Patrícia Melo relembra que nos meses de Primavera e Verão, a instituição organiza diversos passeios a vários locais de São Miguel e também a outras ilhas do arquipélago.
Como em muitas instituições dirigidas à Terceira Idade, a lista de espera é grande, embora as admissões sejam feitas em parceria com o Instituto de Acção Social, que fornece a avaliação técnica de cada utente. “Temos muitas inscrições em lista de espera, porque também temos umas instalações pequenas”, explica o presidente da instituição. Roberto Rego avança ainda que está em fase de aquisição um prédio que conflui paredes-meias com o edifício da instituição para que, e recorrendo a fundos sociais europeus, “ se possa aumentar a capacidade do lar”. “A sociedade já percebeu que, hoje em dia, é quase indispensável, colocar os pais em lares, porque a vida não permite tê-los em casa e há uma procura tremenda por este tipo de alojamento”, diz Roberto Rego.
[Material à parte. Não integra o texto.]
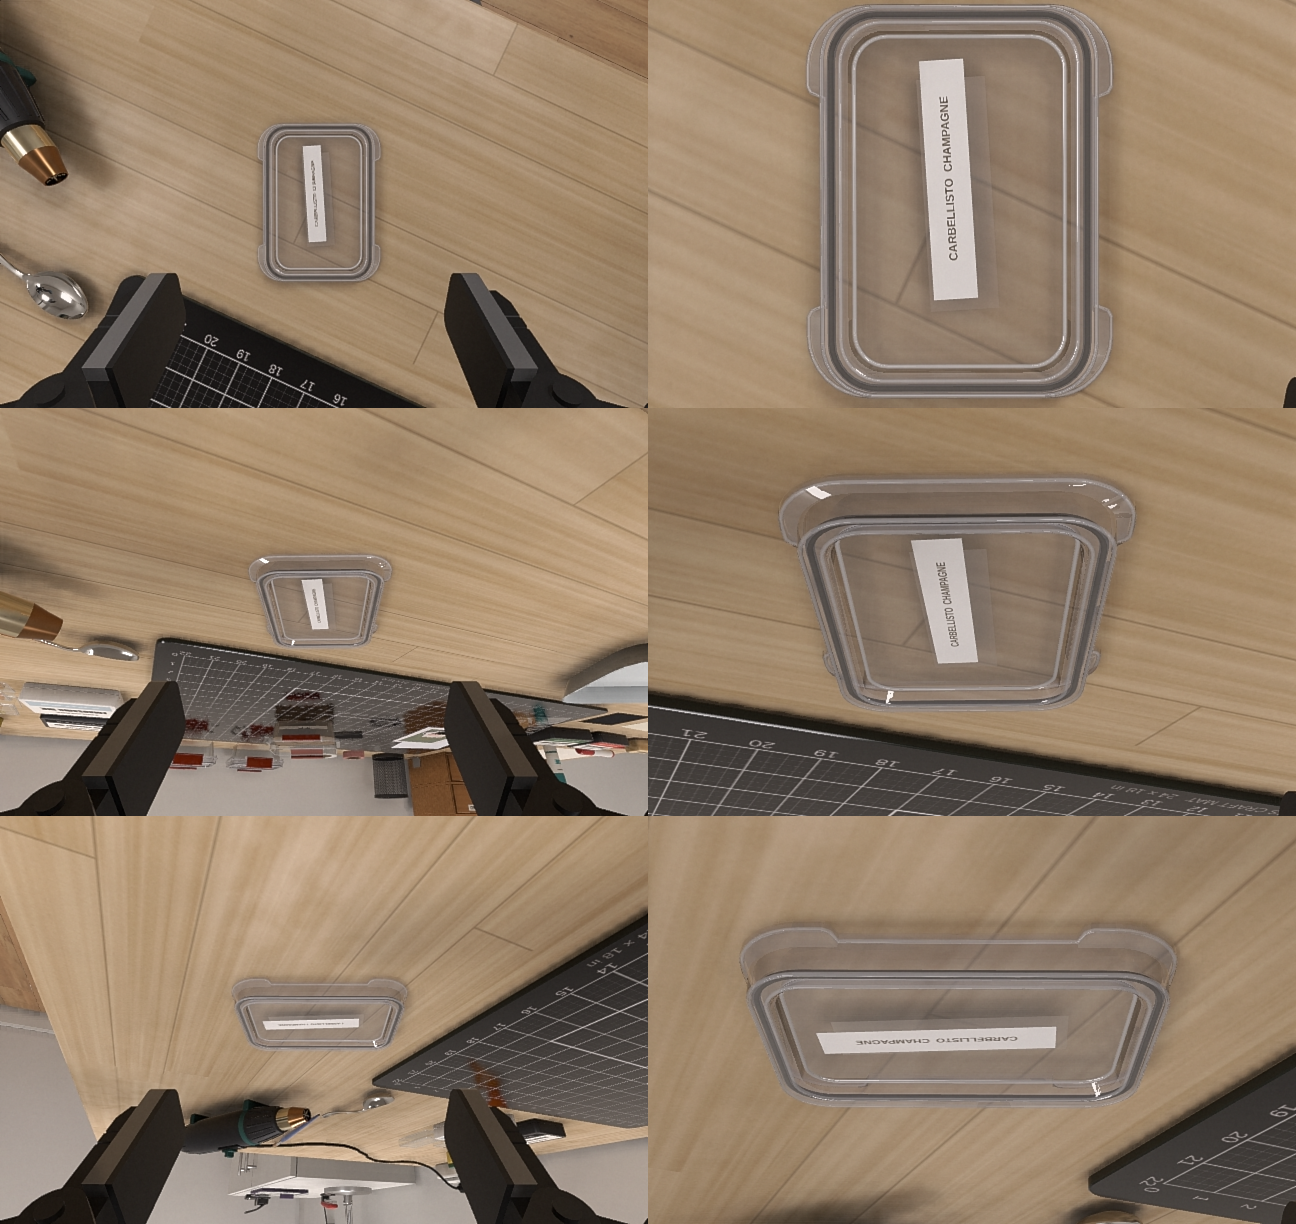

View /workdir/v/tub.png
Patrícia Melo prefere relembrar que continua a existir uma grande variabilidade de condutas familiares após o internamento dos mais velhos em lares. “Temos exemplos de familiares que estão quase que diariamente a fazer um trabalho connosco, mas também temos situações de idosos que não recebem qualquer visita há anos, alguns dos quais, com os filhos a viver relativamente perto”, lamenta a técnica. Uma das medidas adoptadas para tentar inverter essa situação foi através da comemoração dos aniversários dos utentes, em que a família é convidada a participar na festa. “É uma tentativa de responsabilização da família que já tem dado resultados, pois tivemos utentes que não tinham qualquer visita e que passaram a ter”, congratula-se a técnica.